Pero Kino tenía sospechas y no podía apartar la vista del maletín abierto del doctor, y en él el frasco de polvo blanco. Gradualmente los espasmos se redujeron y el pequeño relajó sus músculos, suspiró profundamente y se durmió, cansado de vomitar.

El doctor lo devolvió a los brazos de Juana.

—Ahora se pondrá bueno —aseguró—. He ganado la batalla. —Y Juana lo contempló con adoración.

El doctor cerraba ya su maletín.

—¿Cuándo creéis que podréis pagarme estas visitas? —inquirió con dulzura.

—Cuando haya vendido mi perla le pagaré —declaró Kino.

—¿Tienes una perla? ¿Una buena perla? —preguntó el doctor con interés.

Y entonces el coro de vecinos prorrumpió al unísono:

—Ha encontrado la Perla del Mundo —y unieron los pulgares a los índices para indicar su tamaño.

—Kino va a ser rico —exclamaron—. Es una perla como no se ha visto otra igual.

El doctor parecía sorprendido.

—No me había enterado. ¿Guardas esa perla en lugar seguro? ¿No quieres que te la guarde en mi caja de caudales?

Los ojos de Kino casi habían desaparecido y la piel de sus mejillas estaba tensa.

—La tengo bien guardada —contestó—. Mañana la venderé y entonces le pagaré.

El doctor se encogió de hombros pero sus ojos no se separaron de los de Kino.
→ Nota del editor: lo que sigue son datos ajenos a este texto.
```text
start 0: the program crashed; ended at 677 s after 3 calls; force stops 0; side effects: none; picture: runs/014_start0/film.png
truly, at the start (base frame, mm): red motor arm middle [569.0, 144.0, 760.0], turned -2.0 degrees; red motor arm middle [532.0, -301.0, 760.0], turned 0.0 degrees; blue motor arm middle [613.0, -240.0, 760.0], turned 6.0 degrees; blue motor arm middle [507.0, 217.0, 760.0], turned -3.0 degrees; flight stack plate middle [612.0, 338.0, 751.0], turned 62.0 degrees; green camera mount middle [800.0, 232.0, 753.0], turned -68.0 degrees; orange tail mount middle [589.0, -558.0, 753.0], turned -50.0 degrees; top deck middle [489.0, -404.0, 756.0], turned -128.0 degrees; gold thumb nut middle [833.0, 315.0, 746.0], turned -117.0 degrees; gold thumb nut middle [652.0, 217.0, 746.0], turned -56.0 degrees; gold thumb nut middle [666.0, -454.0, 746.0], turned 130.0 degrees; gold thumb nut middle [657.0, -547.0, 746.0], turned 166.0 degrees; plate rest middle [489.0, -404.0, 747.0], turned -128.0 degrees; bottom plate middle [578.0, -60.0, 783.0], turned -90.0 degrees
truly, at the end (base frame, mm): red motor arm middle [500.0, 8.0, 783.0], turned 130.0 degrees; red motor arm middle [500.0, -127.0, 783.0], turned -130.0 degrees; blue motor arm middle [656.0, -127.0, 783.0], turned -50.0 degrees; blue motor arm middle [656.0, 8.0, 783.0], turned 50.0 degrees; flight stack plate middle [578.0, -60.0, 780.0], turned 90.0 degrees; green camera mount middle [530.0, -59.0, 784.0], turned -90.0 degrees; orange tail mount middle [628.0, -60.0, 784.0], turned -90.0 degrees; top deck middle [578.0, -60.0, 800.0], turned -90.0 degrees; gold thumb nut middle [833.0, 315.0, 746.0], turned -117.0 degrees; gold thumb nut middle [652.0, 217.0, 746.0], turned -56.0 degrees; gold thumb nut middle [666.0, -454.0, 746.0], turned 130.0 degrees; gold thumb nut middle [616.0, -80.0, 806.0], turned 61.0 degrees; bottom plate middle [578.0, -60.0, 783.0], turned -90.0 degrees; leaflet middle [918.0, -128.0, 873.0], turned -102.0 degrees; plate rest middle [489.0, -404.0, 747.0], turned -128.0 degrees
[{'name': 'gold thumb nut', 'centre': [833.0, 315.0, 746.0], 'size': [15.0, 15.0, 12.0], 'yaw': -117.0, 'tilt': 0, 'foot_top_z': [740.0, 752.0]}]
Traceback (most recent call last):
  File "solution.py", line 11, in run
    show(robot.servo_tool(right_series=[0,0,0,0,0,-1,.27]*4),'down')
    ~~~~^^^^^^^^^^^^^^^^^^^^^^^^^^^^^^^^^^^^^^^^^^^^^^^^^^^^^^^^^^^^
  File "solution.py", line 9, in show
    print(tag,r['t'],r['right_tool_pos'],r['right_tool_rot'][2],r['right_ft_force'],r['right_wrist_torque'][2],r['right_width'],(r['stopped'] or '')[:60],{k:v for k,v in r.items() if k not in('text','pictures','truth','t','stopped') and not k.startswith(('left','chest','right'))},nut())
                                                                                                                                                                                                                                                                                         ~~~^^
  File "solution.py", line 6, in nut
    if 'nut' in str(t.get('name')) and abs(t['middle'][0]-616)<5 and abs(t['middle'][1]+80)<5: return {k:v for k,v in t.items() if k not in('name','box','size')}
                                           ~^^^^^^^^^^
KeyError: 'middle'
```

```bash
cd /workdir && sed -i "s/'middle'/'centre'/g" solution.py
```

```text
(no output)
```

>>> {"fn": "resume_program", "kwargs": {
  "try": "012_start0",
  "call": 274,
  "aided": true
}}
Sabía que la perla, tenía que estar escondida en la casa y suponía que Kino había de mirar hacia el sitio en que la había enterrado.

—Sería una irrisión que te robasen antes de que pudieras venderla —insistió el doctor, y vio que los ojos de Kino se volvían involuntariamente hacia el suelo cerca del rincón extremo de la cabaña.

Cuando se hubo marchado el médico y todos los vecinos hubieron vuelto a sus hogares a regañadientes, Kino se acurrucó junto a las brasas del fogón y escuchó los ruidos nocturnos, el suave rodar de las olas en la playa y los lejanos ladridos de unos perros, el silbido de la brisa entre las ramas del tejado y las ahogadas conversaciones de sus vecinos.